Terça-feira, 15 de setembro de 2015 - 16h14
A Assembleia Legislativa, por meio da Comissão de Segurança Pública, vai realizar Audiência Pública para discutir e traçar soluções urgentes para os problemas existentes no Sistema Penitenciário Estadual, após o STF receber do Sindicato dos Agentes Penitenciários de Rondônia (SINGEPERON) pedido de celeridade no processo de intervenção federal no Estado.
O anúncio foi feito na manhã desta terça-feira (15) durante reunião especial da Comissão de Segurança Pública, ocorrida no plenário da Casa de Leis, que teve a participação do presidente do SINGEPERON, Anderson Pereira, acompanhado do advogado Gabriel Tomasete, além de representantes da Secretaria de Estado da Segurança (SEJUS).
O pedido junto ao STF foi protocolado pelo SINGEPERON no último dia 3 deste mês, considerando que não houve avanços significativos após o Pacto de Melhorias firmado por autoridades de todos os Poderes do Estado perante a Corte Interamericana dos Direitos Humanos (CIDH), em 25 de agosto de 2011. Na última manifestação do Procurador Geral da República, o Sindicato é mencionado várias vezes pela credibilidade das provas juntadas ao processo.
AUDIÊNCIA
A Audiência Pública será realizada pela Assembleia Legislativa em data a ser confirmada, e deverá reunir representantes do SINGEPERON, da SEJUS, do Ministério Público, do Tribunal de Justiça, além de outros órgãos e entidades com ações voltadas à defesa da vida humana.

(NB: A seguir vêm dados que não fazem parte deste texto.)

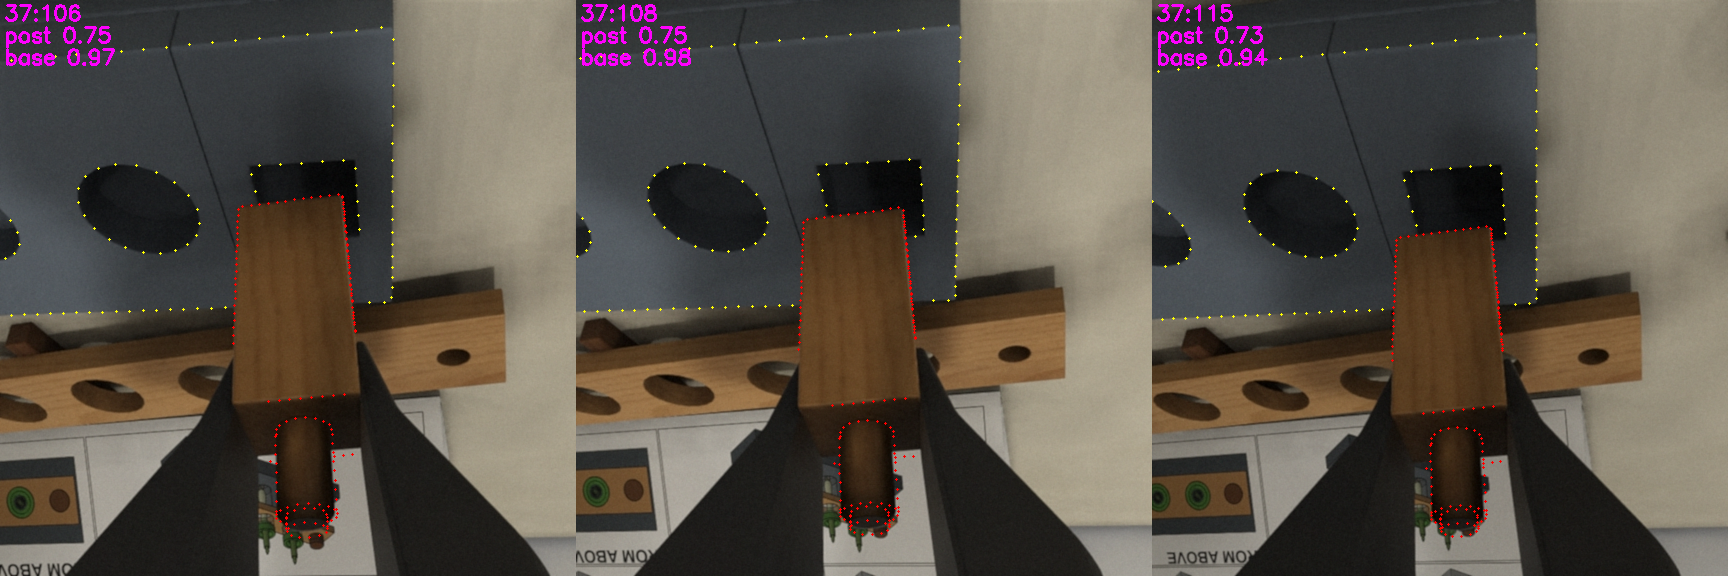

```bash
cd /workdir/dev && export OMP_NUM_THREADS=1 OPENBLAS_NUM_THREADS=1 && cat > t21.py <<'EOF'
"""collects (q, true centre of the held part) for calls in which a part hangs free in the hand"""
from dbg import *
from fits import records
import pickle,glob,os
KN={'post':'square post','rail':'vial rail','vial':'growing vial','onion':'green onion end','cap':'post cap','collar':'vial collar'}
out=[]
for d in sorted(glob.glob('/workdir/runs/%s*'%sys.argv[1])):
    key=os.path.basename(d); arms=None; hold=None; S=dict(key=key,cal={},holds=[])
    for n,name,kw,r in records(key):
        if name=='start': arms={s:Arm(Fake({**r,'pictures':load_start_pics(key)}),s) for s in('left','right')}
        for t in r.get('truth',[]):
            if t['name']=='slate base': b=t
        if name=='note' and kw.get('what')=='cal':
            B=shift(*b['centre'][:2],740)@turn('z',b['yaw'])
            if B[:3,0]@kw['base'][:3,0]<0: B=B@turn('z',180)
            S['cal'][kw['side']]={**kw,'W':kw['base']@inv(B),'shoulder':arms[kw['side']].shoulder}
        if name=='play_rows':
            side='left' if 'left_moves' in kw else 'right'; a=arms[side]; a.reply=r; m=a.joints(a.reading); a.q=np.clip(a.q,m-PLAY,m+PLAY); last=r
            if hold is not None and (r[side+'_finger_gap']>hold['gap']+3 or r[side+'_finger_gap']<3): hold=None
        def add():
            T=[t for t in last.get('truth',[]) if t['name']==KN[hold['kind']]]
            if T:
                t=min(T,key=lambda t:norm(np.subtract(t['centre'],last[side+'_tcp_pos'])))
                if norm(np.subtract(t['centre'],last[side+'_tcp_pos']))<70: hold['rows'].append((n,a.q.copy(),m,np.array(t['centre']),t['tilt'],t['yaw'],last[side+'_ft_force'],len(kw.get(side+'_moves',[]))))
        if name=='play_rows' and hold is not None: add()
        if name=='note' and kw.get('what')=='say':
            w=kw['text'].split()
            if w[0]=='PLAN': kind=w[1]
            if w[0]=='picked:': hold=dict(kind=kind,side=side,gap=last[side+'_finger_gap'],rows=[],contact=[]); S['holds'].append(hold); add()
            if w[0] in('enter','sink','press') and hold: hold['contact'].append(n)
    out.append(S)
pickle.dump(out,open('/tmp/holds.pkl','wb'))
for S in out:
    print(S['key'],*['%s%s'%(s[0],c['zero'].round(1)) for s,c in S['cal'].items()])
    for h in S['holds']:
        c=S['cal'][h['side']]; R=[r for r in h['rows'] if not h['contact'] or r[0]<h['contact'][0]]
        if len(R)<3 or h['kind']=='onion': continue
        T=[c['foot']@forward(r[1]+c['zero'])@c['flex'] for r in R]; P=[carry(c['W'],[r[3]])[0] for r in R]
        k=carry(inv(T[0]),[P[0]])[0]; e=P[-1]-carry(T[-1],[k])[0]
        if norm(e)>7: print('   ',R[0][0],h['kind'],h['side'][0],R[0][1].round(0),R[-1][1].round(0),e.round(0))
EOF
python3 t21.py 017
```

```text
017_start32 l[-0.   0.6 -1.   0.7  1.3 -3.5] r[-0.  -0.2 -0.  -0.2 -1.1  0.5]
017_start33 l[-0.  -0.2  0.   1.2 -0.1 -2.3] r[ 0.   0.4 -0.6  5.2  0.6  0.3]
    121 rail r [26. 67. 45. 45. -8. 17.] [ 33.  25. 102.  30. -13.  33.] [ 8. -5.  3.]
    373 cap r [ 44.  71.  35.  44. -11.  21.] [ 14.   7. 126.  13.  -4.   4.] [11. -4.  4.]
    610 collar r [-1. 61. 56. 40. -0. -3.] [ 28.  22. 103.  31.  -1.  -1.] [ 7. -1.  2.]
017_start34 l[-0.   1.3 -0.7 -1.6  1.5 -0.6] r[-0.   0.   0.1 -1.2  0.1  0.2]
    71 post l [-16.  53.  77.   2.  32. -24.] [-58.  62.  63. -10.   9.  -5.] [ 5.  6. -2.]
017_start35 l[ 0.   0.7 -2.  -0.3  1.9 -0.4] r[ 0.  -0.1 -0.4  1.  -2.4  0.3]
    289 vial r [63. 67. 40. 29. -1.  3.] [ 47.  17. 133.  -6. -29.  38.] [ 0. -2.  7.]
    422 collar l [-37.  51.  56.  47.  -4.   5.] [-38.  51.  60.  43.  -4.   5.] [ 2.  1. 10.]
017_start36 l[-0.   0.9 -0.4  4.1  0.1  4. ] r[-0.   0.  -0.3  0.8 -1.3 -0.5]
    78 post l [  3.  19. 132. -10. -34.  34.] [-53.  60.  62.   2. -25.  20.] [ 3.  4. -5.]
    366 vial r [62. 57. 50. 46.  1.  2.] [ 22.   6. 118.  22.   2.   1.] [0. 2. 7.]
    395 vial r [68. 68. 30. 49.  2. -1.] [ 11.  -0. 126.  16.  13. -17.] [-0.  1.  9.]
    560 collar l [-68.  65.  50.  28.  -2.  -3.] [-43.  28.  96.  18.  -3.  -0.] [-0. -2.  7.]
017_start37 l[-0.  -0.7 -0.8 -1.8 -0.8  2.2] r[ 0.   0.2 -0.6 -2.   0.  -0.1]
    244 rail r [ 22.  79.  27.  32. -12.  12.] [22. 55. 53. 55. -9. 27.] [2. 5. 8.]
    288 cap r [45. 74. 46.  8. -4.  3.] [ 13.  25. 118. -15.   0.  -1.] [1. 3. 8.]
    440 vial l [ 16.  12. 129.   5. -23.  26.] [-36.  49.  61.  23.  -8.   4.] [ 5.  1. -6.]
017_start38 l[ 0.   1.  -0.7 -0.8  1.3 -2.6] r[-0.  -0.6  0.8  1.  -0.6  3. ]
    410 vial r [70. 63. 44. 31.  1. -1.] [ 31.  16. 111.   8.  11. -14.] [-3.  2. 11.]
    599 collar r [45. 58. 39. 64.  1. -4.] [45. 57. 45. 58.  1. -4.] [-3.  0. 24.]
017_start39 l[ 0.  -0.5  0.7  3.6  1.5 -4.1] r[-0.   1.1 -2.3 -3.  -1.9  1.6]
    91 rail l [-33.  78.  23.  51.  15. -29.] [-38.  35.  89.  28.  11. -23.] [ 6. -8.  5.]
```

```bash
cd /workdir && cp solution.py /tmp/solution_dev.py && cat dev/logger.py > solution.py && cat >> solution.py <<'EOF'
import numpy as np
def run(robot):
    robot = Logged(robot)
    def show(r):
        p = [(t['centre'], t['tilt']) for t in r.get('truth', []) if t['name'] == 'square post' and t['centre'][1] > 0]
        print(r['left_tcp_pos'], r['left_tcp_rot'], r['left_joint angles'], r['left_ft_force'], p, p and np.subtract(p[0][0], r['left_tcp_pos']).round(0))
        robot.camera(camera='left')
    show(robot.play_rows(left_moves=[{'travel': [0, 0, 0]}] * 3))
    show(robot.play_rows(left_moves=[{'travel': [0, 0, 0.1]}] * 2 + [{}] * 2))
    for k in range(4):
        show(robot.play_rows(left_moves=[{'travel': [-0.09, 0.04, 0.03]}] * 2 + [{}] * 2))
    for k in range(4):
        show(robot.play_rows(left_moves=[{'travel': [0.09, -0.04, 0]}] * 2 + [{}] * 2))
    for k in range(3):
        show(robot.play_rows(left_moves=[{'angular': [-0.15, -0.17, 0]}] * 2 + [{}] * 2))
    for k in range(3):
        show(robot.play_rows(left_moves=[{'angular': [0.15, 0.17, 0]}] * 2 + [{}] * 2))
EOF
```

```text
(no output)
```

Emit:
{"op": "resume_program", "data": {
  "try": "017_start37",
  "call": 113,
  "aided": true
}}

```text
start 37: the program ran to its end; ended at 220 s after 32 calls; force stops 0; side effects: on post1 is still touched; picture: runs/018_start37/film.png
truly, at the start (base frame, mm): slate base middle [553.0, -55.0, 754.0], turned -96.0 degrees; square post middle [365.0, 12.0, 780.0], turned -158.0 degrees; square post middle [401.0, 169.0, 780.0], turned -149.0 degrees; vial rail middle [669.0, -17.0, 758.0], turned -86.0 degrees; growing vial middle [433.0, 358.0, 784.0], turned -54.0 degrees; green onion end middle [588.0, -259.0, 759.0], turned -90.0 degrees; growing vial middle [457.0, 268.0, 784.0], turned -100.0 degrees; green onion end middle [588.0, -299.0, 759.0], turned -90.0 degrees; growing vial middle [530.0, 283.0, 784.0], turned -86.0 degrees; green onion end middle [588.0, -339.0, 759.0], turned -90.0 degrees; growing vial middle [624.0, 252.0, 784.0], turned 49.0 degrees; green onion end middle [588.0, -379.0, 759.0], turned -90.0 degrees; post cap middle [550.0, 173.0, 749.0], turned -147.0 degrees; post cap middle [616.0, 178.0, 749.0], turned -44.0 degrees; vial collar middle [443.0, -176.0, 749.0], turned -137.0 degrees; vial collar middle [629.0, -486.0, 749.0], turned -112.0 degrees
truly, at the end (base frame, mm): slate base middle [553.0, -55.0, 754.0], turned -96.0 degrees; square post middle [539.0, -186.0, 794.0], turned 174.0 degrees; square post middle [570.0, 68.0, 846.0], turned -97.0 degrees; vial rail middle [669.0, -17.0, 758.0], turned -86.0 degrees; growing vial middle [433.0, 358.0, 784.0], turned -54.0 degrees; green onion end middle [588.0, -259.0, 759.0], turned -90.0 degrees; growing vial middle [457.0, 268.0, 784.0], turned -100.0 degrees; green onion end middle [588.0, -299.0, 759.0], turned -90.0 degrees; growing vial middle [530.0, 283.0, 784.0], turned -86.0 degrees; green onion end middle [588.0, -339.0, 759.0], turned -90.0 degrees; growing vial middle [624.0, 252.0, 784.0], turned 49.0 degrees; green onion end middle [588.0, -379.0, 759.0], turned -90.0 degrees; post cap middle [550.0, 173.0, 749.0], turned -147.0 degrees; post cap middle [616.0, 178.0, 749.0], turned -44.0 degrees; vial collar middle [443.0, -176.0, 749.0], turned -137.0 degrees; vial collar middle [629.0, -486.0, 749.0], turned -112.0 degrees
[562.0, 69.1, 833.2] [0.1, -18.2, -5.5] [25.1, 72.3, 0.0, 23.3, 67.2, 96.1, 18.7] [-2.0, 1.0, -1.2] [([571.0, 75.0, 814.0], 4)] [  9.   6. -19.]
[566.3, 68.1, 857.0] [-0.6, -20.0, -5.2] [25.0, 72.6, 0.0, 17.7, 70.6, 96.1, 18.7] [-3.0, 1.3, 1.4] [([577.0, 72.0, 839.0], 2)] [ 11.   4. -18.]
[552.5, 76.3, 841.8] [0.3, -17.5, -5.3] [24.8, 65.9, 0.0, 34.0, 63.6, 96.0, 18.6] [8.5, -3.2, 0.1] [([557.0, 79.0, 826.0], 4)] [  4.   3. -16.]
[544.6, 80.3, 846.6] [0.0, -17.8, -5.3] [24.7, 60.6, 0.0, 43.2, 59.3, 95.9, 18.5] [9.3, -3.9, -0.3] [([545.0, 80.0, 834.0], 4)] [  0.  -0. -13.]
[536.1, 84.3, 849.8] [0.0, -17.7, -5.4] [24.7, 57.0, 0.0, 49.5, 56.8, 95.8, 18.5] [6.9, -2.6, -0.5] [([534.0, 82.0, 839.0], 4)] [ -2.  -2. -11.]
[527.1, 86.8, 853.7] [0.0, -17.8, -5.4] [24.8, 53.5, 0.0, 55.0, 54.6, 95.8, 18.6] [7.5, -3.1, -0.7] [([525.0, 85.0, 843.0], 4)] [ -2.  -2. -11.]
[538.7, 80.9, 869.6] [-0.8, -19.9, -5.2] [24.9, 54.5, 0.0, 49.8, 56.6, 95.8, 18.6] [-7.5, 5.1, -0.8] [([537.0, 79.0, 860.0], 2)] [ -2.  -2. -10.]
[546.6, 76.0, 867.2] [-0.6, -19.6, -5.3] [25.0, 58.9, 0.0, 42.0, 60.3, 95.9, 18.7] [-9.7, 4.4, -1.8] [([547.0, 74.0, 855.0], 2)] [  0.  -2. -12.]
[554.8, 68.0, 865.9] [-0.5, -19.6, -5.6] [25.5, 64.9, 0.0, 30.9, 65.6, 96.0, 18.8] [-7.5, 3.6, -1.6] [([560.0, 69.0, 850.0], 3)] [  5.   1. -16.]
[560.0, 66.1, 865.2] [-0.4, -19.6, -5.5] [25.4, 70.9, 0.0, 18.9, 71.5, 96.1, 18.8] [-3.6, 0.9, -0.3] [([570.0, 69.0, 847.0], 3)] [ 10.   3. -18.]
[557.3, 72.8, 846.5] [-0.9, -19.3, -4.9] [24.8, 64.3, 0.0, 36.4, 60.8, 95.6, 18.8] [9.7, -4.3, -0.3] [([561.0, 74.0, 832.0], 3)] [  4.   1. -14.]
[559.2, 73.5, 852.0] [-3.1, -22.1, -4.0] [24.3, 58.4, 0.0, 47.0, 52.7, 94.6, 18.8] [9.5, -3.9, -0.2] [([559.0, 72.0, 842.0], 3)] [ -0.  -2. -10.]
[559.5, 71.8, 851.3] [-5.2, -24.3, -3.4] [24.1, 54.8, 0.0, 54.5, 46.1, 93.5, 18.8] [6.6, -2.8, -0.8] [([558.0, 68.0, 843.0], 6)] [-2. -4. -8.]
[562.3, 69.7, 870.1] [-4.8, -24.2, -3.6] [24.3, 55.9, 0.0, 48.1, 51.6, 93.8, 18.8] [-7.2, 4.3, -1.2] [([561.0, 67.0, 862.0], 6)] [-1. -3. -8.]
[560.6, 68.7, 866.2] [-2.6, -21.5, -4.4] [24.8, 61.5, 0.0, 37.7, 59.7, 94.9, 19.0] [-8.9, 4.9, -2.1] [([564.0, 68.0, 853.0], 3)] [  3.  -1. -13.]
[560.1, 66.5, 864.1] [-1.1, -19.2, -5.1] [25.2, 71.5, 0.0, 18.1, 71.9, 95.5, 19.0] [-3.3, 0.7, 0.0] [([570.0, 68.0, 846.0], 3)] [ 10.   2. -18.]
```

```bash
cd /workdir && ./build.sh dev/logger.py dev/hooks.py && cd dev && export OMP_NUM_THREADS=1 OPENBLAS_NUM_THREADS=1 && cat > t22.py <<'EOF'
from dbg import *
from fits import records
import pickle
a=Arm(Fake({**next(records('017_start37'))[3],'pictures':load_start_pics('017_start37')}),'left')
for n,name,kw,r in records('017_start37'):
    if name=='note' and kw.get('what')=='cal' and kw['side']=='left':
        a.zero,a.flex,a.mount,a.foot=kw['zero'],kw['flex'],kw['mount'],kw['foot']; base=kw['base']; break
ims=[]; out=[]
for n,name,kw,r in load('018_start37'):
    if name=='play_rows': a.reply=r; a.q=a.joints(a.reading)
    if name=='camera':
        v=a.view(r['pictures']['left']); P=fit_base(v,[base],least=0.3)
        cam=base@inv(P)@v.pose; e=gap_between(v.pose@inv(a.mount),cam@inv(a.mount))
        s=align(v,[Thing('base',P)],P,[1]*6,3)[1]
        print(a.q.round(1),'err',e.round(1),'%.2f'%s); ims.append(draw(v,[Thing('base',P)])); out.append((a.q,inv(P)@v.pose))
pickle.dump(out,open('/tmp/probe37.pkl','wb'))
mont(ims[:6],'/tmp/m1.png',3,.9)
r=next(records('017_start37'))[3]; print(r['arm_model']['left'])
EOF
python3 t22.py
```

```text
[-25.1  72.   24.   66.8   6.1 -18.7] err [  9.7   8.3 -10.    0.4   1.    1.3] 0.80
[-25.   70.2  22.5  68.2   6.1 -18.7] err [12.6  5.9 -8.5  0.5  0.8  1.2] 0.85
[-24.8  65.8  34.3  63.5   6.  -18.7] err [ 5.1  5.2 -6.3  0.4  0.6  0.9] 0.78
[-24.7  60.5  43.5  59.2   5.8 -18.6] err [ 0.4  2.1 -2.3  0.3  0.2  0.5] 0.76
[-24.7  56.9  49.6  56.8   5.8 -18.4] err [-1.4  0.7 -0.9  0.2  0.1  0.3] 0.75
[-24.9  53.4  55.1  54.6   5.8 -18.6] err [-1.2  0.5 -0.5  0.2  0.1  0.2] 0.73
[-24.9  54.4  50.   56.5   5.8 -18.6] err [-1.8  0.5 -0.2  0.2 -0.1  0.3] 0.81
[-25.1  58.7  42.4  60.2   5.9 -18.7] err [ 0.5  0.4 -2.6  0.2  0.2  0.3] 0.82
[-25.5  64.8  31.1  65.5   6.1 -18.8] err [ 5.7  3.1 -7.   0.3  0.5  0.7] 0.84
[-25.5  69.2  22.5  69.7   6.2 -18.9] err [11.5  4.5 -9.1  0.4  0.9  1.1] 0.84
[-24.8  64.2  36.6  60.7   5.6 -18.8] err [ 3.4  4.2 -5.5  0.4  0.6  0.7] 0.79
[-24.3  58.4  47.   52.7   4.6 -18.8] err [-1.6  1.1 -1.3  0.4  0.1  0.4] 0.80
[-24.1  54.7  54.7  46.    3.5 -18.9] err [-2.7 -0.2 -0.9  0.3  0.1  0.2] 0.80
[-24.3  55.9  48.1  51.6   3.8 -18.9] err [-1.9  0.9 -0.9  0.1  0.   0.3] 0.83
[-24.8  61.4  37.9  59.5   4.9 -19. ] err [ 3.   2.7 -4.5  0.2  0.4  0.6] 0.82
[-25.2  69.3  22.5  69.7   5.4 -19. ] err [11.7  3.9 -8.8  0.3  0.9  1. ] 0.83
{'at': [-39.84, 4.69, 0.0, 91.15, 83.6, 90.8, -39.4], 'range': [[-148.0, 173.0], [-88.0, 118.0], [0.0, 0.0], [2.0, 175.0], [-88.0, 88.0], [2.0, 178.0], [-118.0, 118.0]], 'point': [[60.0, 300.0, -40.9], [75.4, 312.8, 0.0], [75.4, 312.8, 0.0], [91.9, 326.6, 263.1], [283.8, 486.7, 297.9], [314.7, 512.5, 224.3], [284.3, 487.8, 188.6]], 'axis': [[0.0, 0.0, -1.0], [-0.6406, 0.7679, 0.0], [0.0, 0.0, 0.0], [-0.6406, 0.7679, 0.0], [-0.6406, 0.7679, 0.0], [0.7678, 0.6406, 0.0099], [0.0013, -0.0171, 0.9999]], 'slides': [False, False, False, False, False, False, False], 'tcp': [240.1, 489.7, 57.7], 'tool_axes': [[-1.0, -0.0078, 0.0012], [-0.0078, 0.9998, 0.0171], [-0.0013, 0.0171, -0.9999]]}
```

Anderson Pereira e Gabriel Tomasete foram convidados para apresentar na Audiência relatório pormenorizado de problemas nas unidades prisionais do Estado, como condições insalubres e precárias, falta de equipamentos de segurança, superlotação e a inadequação no número de servidores.
Na reunião desta terça, o presidente do SINGEPERON voltou a cobrar do Estado a contratação de novos servidores para amenizar o problema do baixo efetivo nas unidades prisionais, que, segundo ele, tem agravado a insegurança e os riscos de novas rebeliões. “Na Colônia Agrícola Penal, por exemplo, quando ocorreu recentemente um princípio de motim havia apenas cinco servidores de plantão para uma população carcerária que conta atualmente com 640 presos”, destacou Pereira.
A contratação dos concursados para o quadro da SEJUS também foi destacada pelo advogado Tomasete, o qual reforçou que o Estado não garantiu a contratação. “A manutenção de um efetivo adequado apara atender as demandas nas unidades prisionais é um dos pontos do Pacto firmado pelo Estado e pelo Brasil perante a Corte Interamericana, e que, no entanto, é descumprida”, disse o advogado.
CURSO DE FORMAÇÃO
Entre os 282 agentes penitenciários aprovados no concurso da SEJUS realizado em 2010, que estão sendo capacitados no curso de formação com a expectativa de atuarem no sistema prisional, há a incerteza se serão de fato contratado, já que o Estado informou em audiência judicial que não pretende contratar todos ao final do curso. Para o SINGEPERON, trata-se de uma injustiça e um desrespeito com esses pais de família - até porque muitos deixaram seus empregos para frequentar a academia, que ocorre em período integral.